Graciela Iturbide (Mexico, born in 1942)
Doña Guadalupe, Juchitán, México, 1986
Gelatin silver print. Signed vintage print. 30.5 x 20.2 cm
Graciela Iturbide
Mexico
Juchitán de las mujeres is the result of ten years of work, countless trips to the Isthmus of Tehuantepec, and a long familiarity with the inhabitants of the region. Graciela Iturbide took her time, and this deliberate slowness is a vital element of a poetics opposed to the quest for the “decisive moment.” None of the juchitecos in these photographs appears by chance: each one of them – Doña Guadalupe, like the others– has been carefully prepared.

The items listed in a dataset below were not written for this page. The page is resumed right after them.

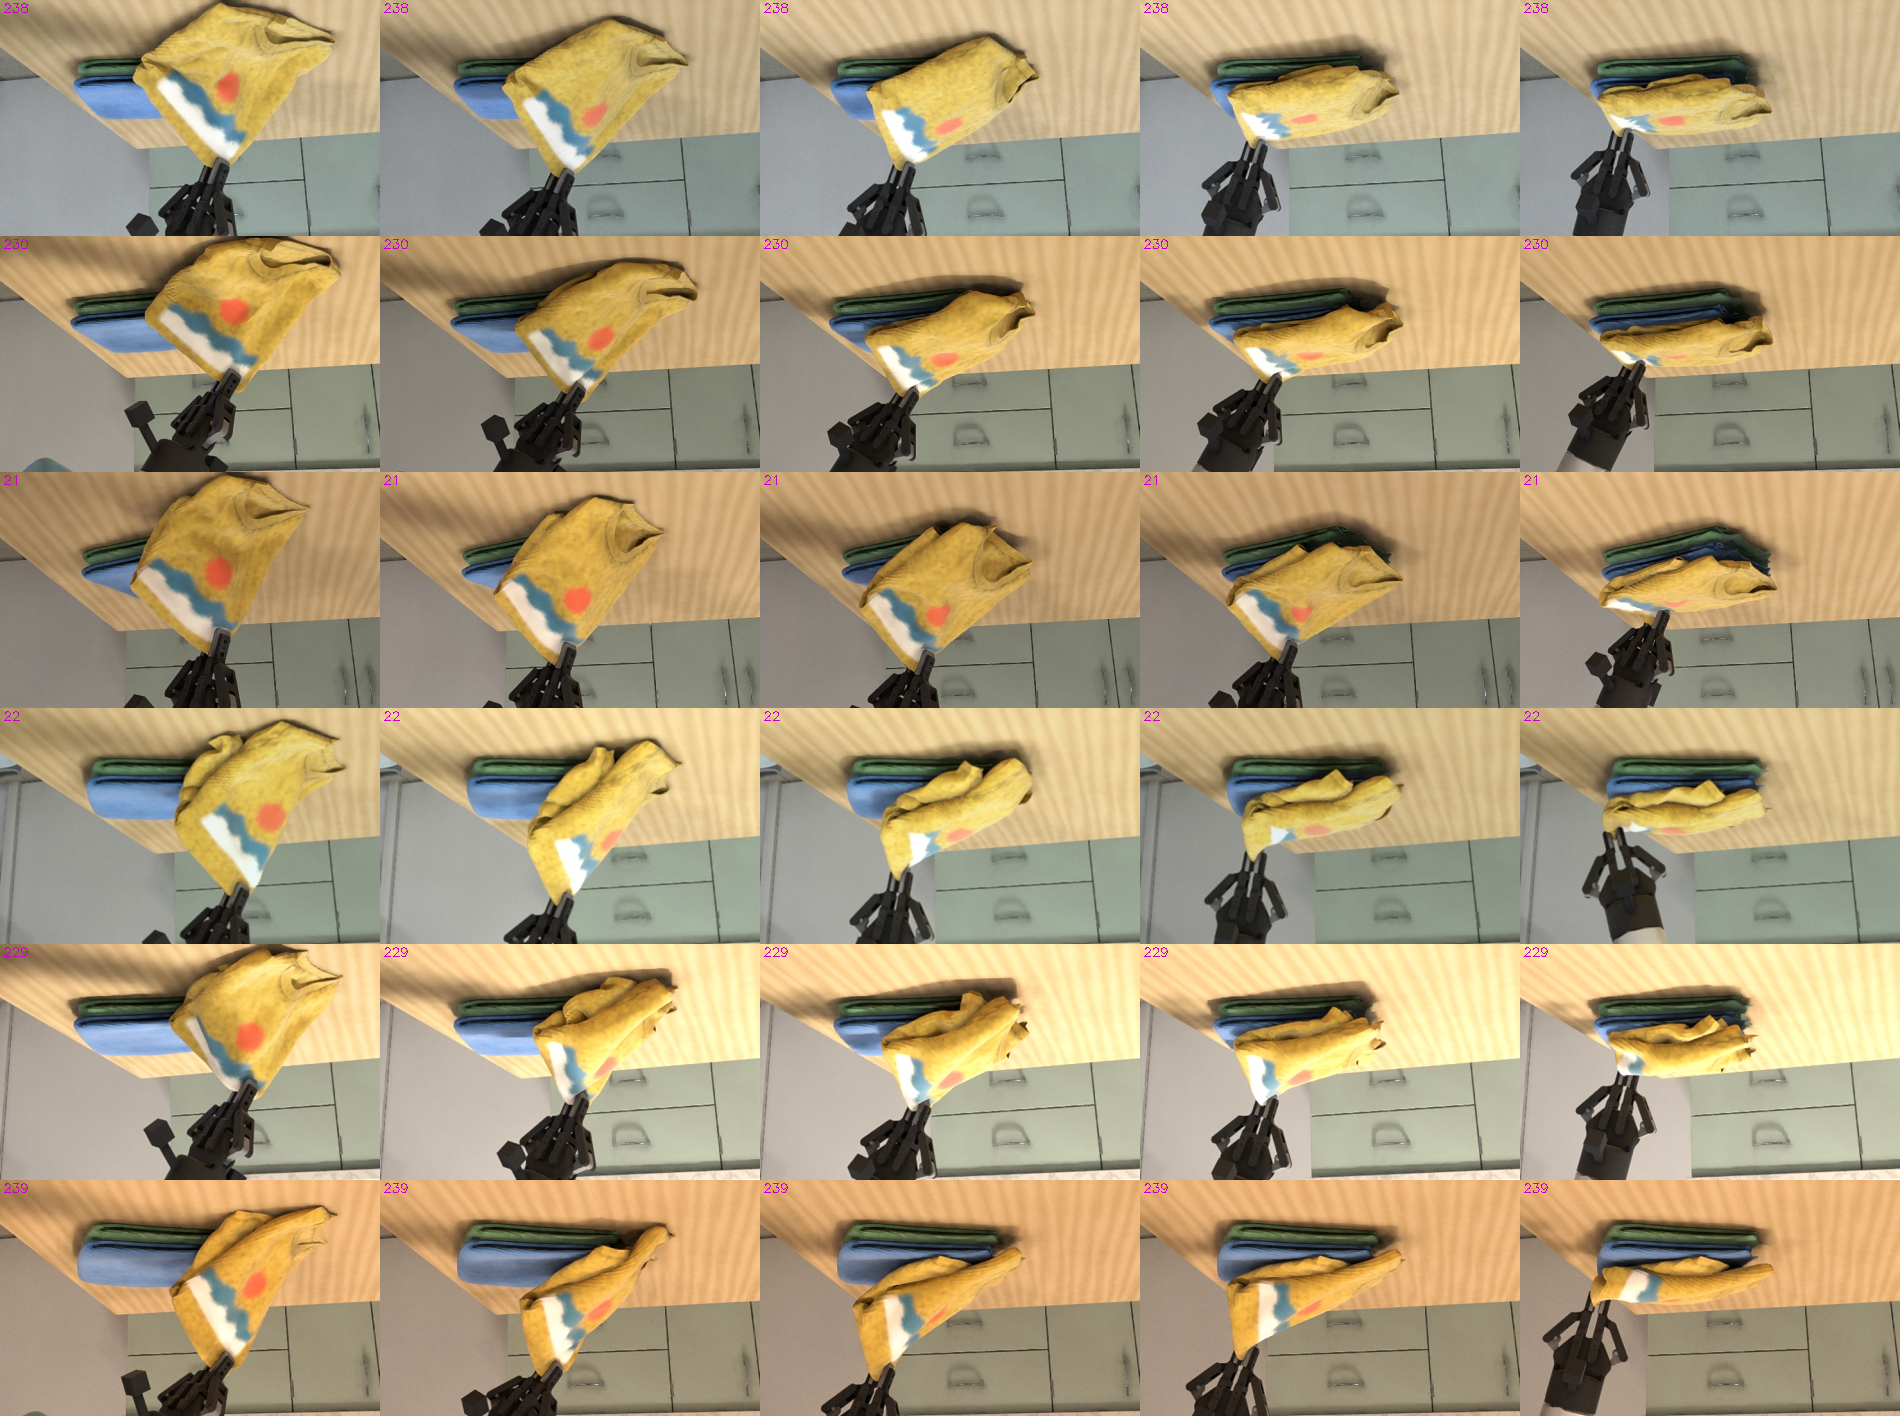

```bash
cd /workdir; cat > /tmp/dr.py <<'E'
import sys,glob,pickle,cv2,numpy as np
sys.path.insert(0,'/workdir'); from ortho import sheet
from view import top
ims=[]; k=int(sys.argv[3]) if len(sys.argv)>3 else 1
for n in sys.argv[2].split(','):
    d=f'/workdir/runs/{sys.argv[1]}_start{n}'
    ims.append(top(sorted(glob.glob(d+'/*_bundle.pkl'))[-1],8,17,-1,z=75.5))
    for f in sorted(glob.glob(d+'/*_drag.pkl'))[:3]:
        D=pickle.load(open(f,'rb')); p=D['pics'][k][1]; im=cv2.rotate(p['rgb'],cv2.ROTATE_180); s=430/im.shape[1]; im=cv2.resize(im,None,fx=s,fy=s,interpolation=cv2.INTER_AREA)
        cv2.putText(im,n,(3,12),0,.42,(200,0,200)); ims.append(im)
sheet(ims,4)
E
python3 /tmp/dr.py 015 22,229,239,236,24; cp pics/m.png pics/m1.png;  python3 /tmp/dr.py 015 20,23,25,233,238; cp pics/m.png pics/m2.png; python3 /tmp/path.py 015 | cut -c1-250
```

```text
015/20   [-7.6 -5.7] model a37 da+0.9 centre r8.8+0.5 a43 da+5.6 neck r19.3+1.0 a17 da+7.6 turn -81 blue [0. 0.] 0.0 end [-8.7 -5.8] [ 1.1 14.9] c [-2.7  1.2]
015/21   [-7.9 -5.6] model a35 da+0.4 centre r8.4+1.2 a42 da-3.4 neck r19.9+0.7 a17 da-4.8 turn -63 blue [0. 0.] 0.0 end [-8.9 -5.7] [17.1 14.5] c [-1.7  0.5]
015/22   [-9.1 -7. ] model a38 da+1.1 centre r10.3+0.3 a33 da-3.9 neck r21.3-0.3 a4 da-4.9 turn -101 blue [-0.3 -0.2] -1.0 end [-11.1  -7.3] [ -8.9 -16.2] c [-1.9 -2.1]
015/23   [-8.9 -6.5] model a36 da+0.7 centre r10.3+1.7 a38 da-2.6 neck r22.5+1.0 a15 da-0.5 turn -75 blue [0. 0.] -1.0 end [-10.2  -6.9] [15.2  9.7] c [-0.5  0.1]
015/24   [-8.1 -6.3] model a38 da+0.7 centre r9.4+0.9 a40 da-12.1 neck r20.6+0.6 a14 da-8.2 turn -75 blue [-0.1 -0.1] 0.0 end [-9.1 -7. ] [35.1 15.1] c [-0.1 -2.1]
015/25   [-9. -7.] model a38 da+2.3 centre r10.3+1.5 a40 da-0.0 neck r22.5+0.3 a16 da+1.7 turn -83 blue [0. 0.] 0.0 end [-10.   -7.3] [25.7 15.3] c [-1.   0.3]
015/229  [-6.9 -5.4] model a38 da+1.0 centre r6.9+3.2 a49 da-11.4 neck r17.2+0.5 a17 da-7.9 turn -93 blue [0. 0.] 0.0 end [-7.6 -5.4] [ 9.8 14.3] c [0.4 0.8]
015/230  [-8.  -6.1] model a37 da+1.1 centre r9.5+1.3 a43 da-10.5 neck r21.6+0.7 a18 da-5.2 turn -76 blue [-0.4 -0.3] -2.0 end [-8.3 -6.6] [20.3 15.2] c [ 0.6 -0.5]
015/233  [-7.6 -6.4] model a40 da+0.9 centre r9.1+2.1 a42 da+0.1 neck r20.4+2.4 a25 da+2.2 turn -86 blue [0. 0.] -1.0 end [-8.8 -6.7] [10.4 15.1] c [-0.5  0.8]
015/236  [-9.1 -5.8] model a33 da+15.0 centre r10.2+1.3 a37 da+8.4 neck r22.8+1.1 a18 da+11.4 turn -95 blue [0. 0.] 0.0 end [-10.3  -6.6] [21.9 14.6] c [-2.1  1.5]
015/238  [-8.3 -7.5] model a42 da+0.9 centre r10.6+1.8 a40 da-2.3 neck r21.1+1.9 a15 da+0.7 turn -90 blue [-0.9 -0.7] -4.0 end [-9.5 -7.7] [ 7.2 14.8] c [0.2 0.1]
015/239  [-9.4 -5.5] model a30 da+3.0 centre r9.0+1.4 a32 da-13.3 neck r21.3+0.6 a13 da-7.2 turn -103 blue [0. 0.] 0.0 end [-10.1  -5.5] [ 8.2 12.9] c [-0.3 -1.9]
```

“Interestingly, [Iturbide] has consistently rejected the devices and rhetoric of manipulated or stage photography. When, occasionally, she induces her sitters to consciously perform before the camera, it is to create allegorical situations whose seductiveness comes in great part from their candid acknowledgment of the deceit.”—Cuauhtémoc Medina, in Graciela Iturbide (2001)
Born in 1942 in Mexico City, Mexico. Lives in Mexico City, Mexico.
Graciela Iturbide is recognized as one of Mexico’s foremost living artists. She studied cinematography, with a focus on screenwriting, and then specialized in photography at the Centro Universitario de Estudios Cinematográficos of the Universidad Nacional Autónoma de México. There, her teacher was Manuel Álvarez Bravo, who would later invite her to work as his assistant. In 2008, she received the Hasselblad Award. Recent solo exhibitions include The Goat’s Dance at the J. Paul Getty Museum in Los Angeles (2008) and retrospectives of her work at the Fundación Mapfre (2009) and Tate Modern (2013).